Kandyse McClure-Putting Herself in the Driver's Seat
- Charles Zuckermann

- 5 days ago
- 8 min read
Updated: 4 days ago
An exclusive with the Battlestar Galactica & Virgin River star.

Strapless Tiered Feather Gown by Catherine Regehr
Subject: Kandyse McClure
Occupation: Actor & Producer
Photographer: Charles Zuckermann
Makeup & Hair: Molly Etherington
Stylist: Sarah D’Arcey
Editors: Bethany Brown & Charles Zuckermann
Cover Design: Bethany Brown
Sponsored by Peakmode PR
With 75 IMDB credits to her name you can catch Kandyse in such projects as Virgin River, Battlestar Galactica, Allegiance, Motherland:Fort Salem, Ghost Wars and so many more.

Top: Saint Laurent
Pants: Gucci
How We First Clicked
Charles first met Kandyse through friends while dancing around and shooting pics at the UBCP/ACTRA gala almost 7 years ago. Next time we met we were shooting Gen Zeroes with the incomparable Aleks Paunovic. Since then we just keep on running into each other. Just the way it goes in this biz.
Bethany and Kandyse first met each other at Comicon San Diego. They were doing a show together.
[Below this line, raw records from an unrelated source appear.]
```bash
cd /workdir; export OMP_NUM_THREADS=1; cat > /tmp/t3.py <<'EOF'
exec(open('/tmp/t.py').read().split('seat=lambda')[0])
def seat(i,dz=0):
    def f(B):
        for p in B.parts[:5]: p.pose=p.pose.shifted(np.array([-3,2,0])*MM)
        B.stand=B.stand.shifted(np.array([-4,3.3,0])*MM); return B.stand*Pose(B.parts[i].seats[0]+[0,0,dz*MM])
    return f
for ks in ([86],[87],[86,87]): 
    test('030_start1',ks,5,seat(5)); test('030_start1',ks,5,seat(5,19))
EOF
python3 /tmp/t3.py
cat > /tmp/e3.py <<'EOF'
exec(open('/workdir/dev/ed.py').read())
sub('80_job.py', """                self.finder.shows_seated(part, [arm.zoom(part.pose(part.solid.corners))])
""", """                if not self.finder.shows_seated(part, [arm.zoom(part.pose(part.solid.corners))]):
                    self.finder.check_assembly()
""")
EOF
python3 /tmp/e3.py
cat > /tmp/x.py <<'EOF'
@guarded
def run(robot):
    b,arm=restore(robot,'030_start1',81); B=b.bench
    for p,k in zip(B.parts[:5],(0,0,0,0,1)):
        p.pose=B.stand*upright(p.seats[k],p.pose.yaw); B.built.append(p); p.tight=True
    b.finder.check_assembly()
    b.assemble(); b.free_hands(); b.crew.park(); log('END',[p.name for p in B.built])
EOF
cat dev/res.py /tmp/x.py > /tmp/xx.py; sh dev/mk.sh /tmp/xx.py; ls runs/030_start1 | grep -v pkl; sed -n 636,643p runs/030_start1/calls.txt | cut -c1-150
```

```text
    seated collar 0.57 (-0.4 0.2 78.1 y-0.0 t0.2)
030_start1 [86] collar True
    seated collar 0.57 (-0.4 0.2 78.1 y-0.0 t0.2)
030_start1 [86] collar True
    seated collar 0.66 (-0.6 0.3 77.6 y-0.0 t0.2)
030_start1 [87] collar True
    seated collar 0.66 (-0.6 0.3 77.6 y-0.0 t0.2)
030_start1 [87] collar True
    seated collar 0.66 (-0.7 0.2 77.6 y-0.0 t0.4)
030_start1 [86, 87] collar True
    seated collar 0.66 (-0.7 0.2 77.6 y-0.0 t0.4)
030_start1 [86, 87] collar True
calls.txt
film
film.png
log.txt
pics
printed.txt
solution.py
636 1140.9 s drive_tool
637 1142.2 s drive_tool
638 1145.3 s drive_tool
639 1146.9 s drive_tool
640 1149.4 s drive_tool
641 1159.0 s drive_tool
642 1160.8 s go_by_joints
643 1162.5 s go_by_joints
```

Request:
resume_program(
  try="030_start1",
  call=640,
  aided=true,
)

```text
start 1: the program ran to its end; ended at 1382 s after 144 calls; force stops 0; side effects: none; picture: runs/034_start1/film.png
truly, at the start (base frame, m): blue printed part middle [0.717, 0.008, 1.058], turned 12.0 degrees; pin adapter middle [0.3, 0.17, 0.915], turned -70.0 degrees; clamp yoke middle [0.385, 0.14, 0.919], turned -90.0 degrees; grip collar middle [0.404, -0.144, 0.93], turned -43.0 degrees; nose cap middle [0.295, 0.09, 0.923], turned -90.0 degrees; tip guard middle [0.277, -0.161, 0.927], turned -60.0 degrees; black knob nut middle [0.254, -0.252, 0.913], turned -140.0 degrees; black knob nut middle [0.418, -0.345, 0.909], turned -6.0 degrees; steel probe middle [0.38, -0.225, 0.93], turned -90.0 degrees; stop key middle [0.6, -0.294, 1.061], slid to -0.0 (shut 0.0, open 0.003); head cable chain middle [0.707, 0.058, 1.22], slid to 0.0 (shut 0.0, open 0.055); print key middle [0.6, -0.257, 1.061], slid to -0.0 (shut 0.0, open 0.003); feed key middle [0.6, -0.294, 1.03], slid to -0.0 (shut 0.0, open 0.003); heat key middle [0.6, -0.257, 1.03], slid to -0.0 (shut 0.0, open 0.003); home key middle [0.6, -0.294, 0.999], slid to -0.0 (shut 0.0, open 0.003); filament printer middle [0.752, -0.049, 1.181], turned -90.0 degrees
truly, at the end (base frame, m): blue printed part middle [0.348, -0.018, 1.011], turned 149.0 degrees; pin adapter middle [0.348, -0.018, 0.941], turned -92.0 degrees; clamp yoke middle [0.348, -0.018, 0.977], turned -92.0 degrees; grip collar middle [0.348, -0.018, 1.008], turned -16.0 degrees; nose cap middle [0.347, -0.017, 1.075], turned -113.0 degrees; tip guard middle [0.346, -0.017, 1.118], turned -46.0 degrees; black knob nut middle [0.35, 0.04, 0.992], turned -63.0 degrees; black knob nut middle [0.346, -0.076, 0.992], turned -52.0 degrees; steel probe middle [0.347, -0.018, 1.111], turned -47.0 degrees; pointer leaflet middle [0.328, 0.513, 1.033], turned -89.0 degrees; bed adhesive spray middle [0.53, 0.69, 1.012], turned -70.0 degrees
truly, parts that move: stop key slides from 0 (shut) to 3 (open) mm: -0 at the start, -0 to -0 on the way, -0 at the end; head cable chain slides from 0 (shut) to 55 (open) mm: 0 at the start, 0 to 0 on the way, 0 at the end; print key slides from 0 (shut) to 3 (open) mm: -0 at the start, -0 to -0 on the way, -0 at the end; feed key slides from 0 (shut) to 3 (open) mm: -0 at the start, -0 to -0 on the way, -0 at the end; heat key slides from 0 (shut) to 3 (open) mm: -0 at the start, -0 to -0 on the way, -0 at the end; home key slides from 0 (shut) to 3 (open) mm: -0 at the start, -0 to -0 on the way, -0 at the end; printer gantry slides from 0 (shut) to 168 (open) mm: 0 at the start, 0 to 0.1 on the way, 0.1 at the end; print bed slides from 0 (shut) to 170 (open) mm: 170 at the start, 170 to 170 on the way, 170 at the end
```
They have been good friends ever since.

Blazer: Altuzarra
Shorts: Dolce & Gabbana
Shoes: Dior
Our Q&A with Kandyse where she shares stories form her life as an actor and how she outs herself first when it comes to her career.
What's a piece of advice you wish someone had told you sooner?
That longevity is the goal, not momentum. When you're starting out, you measure everything by what's happening right now—the audition, the callback, booking the job. Nobody tells you that the real game is whether you're still standing twenty years in. Rest is not laziness. Saying no to the wrong things is risky, but sometimes necessary. Building a life outside of the work is not a distraction from it; it's actually what keeps your cup full. I wish someone had said that to me before I spent years running on empty and calling it perseverance.
Favourite gig you've worked on and why?
Tempted to say Virgin River because I really love playing Kaia, but it has to be Battlestar Galactica. Not the most surprising answer, but maybe not for the reason people think. It wasn't the role itself—though Dee was extraordinary to live in. It was the container the show created.
Ron Moore built something that asked a lot of every single person on that set—emotionally, intellectually, physically—and the ensemble rose to meet it every time. Eddie and Mary too. There was no slacking, no being unprepared. I was in my mid-twenties, still figuring out who I was as a person, and I got to do that inside a story that was genuinely asking the biggest questions: What makes us human? What do we owe each other? What are we willing to destroy to survive?
I grew up on that show. I don't think I'd trade that experience for anything.

Jacket: Hour Hammour
Was there a job that flipped a switch where you thought, "Okay, I am an actor"?
It took me a really long time to get to a place where I felt comfortable calling myself an actor, if I’m being honest. It still sometimes feels like a dream.
A moment comes to mind from a few years ago on the set of Motherland: Fort Salem. I was blocking a scene and offered a bit of business—a small gesture between the characters—which ended up making it into the show. I remember thinking: wow, this really lives inside me. I have valid instincts and a sense of how things play. It's a second skin now. I inhabit this.
A really humbling feeling, actually.
What's the best part about being an actor?
Permission. This job gives you permission to be fully inside a human experience that isn't yours—someone else's grief, someone else's rage, someone else falling in love—and to feel it completely, without apology.
Most people spend their whole lives learning to manage their emotions. Actors spend their whole lives learning to inhabit them. There's something rebellious about that. I find it genuinely joyful, even when the material is devastating. Especially when the material is devastating.
Best food you've ever had on set?
The caterers on Battlestar Galactica were next level. They could make anything. True chefs in every sense of the word, and they made sure we had something for every kind of dietary requirement. And just because it was healthy didn't mean it compromised on flavour.
Our crafty on Virgin River is pretty great too. She makes fresh-baked cookies that she brings out on days when folks need a morale boost. It does the job.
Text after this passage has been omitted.